The reports on this page provide guidance on ethnic, religious and linguistic minorities’ rights and protections typically found in constitutions.
Selected Materials
This Constitutional Design Primer from International IDEA addresses the role of language in constitutional design, and the key considerations that arise in multilingual states.
This Constitutional Brief from International IDEA surveys comparative constitutional practice relating to the minorities within minorities challenge – that is, the protection of minorities within constituent units in multi-level governance systems.
This report examines the implications of territorially concentrated divided communities (minorities or otherwise) on constitution making through three inquiries:  (1) what factors will inform the mobilization of territorially-based interests (2) how might these interests impact the design of the constitution making process and (3) how might they impact the content of the constitution itself.  The report is extremely useful in analyzing the politics and dynamics of constitutional negotiation in territorially-based divided societies.
This paper discusses the nature of different minorities that may be politically important, and then considers different approaches to dealing with the constitutional recognition of minorities, the protection of their basic human rights and the entrenchment of specific minority rights, as well as the participation of minorities in government.

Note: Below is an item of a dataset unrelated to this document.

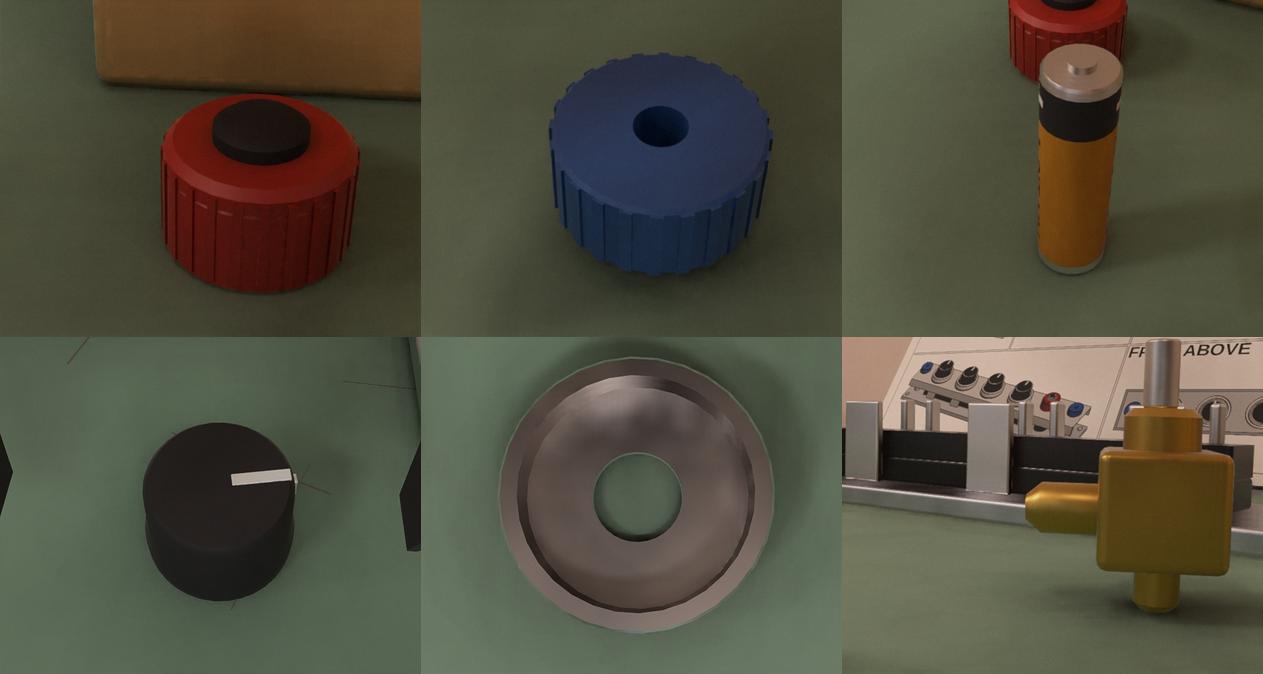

This paper discusses the role of constitutions and opportunities provided by constitution-drafting in democratic consolidation with respect to the protection of religious minorities. The author takes the position that the constitution-drafting process is a rare opportunity for a detailed discussion between the state and its people, which can give rise to important give-and-takes that could result in both short-term conflict resolution and long-term stability of state institutions. The paper also briefly examines international standards related to religious minorities, including the Universal Declaration of Human Rights, the International Covenant on Civil and Political Rights, and the Declaration on the Elimination of All Forms of Intolerance and Discrimination. The paper ends by presenting the case of Indonesia as an example of how religious minorities can be accommodated.
This paper is aimed at assisting persons engaged in nation-building, particularly in post-conflict states. Specifically it is meant to provide insight and examples into the ways and means of recognizing and accommodating multiple national groups living in a specific country. The paper highlights the ways in which ethnic diversity may present itself and the possibility of various groups not being geographically concentrated. The paper then canvasses the variety of means a country can use to address diversity, including: minority language and cultural rights, assimilation, exclusion and integration, and devolution. The last part of the paper looks at federalism in detail and how it accommodates diversity. Specifically, the paper highlights the characteristics of federal constitutions, basic features and division of roles and responsibilities between orders of government, areas of cooperation between orders of government, representation of constituent units at the federal level, the guarantee of rights for minorities, the utility of asymmetrical federalism, the possibility of secessionism, and the use of a neutral referee (i.e. the courts) to resolve any disagreement. The paper ends with a series of questions to be asked when considering how to craft institutions to accommodate ethnic diversity.